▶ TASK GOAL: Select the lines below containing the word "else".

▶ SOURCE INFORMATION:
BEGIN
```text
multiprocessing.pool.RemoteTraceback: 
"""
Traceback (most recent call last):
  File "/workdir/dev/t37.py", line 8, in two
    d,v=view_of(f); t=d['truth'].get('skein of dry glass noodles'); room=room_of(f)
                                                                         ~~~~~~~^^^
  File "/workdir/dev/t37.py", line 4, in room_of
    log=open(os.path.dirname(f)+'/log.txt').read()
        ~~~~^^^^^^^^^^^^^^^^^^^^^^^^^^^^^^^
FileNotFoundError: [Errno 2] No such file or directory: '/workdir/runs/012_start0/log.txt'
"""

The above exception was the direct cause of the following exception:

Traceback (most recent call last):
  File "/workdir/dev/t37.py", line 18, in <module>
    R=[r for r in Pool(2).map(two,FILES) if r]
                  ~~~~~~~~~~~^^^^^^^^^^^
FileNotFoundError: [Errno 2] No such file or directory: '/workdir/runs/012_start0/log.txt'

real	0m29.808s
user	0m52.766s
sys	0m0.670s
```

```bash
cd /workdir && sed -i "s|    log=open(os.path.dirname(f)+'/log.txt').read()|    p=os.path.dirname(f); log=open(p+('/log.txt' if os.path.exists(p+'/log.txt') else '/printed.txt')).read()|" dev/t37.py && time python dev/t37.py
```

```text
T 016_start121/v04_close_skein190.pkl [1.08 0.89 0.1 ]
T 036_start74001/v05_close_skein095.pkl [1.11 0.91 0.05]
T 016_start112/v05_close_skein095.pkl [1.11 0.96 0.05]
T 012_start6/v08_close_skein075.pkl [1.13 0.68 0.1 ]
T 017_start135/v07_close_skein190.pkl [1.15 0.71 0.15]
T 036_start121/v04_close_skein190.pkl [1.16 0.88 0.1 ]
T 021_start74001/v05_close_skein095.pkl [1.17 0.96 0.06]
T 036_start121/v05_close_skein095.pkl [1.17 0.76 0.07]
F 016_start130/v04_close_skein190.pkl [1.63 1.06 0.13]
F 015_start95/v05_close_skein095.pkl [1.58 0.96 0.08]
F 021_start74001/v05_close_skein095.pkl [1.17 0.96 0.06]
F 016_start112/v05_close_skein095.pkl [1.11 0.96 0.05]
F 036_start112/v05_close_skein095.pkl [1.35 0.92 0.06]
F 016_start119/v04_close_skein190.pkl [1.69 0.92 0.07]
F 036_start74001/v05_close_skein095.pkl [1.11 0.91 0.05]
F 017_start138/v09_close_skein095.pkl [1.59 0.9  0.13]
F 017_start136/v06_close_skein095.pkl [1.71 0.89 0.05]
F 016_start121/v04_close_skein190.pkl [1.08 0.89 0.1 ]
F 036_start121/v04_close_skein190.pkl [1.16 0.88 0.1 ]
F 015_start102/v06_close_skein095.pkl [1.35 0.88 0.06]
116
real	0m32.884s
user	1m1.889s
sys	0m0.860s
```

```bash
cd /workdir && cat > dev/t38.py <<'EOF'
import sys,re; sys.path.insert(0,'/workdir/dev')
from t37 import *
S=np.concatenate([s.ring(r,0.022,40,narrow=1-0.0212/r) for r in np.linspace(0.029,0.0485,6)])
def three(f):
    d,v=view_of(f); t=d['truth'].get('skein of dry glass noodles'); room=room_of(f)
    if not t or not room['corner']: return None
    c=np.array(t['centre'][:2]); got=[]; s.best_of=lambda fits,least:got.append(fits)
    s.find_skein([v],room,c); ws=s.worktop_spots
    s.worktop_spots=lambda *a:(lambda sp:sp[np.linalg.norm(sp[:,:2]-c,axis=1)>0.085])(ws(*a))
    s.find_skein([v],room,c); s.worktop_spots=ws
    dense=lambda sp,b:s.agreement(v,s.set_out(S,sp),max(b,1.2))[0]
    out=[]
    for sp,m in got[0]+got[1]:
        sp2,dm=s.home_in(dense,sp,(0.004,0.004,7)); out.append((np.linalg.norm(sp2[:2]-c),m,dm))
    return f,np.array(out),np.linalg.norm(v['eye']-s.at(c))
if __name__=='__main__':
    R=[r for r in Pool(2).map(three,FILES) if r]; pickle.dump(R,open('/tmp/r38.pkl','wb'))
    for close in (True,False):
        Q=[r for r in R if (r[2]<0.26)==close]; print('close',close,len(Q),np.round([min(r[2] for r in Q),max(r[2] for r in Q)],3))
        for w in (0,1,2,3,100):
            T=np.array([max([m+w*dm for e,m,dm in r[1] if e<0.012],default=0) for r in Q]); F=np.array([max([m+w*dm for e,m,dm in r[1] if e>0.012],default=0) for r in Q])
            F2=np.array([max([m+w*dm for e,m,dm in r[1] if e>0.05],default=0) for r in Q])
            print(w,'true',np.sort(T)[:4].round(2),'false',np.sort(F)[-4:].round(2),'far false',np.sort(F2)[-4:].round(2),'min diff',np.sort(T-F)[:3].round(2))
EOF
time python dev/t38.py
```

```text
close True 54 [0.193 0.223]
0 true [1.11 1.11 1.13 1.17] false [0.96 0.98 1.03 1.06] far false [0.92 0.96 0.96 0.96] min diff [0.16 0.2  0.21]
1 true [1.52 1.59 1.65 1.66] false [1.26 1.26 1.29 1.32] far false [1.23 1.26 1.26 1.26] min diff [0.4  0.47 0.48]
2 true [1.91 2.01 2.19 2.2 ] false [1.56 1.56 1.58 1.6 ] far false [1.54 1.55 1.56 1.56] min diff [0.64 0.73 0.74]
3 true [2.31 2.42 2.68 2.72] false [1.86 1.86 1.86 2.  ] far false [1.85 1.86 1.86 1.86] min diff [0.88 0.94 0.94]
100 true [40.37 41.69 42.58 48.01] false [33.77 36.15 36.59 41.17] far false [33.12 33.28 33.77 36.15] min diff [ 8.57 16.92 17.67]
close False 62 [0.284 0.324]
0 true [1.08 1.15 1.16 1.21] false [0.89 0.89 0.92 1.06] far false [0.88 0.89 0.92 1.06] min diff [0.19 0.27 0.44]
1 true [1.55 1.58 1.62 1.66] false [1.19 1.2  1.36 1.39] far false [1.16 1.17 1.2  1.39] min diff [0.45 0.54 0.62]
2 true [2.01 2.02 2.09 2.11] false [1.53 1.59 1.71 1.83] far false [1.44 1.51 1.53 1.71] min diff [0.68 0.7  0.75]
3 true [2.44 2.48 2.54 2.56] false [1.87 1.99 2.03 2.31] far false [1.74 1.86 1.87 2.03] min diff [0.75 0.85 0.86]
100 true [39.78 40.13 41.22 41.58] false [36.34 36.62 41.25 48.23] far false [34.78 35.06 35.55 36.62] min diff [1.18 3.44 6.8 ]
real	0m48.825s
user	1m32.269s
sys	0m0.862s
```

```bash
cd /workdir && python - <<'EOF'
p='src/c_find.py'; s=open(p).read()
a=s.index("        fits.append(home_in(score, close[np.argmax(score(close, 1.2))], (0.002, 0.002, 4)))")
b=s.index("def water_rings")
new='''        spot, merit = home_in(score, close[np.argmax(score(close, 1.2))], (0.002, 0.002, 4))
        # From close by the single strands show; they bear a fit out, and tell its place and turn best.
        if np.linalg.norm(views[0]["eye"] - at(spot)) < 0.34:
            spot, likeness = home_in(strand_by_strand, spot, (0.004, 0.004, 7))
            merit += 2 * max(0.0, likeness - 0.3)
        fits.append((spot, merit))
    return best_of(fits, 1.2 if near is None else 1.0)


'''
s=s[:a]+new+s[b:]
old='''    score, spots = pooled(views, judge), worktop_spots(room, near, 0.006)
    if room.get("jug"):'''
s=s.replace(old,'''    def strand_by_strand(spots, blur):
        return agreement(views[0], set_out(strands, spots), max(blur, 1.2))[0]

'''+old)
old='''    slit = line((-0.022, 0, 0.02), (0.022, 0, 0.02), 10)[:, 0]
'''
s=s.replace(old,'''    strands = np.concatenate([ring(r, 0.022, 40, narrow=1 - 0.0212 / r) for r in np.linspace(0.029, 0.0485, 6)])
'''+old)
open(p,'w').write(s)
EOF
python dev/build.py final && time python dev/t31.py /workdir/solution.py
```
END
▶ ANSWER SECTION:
cd /workdir && sed -i "s|    log=open(os.path.dirname(f)+'/log.txt').read()|    p=os.path.dirname(f); log=open(p+('/log.txt' if os.path.exists(p+'/log.txt') else '/printed.txt')).read()|" dev/t37.py && time python dev/t37.py
    return best_of(fits, 1.2 if near is None else 1.0)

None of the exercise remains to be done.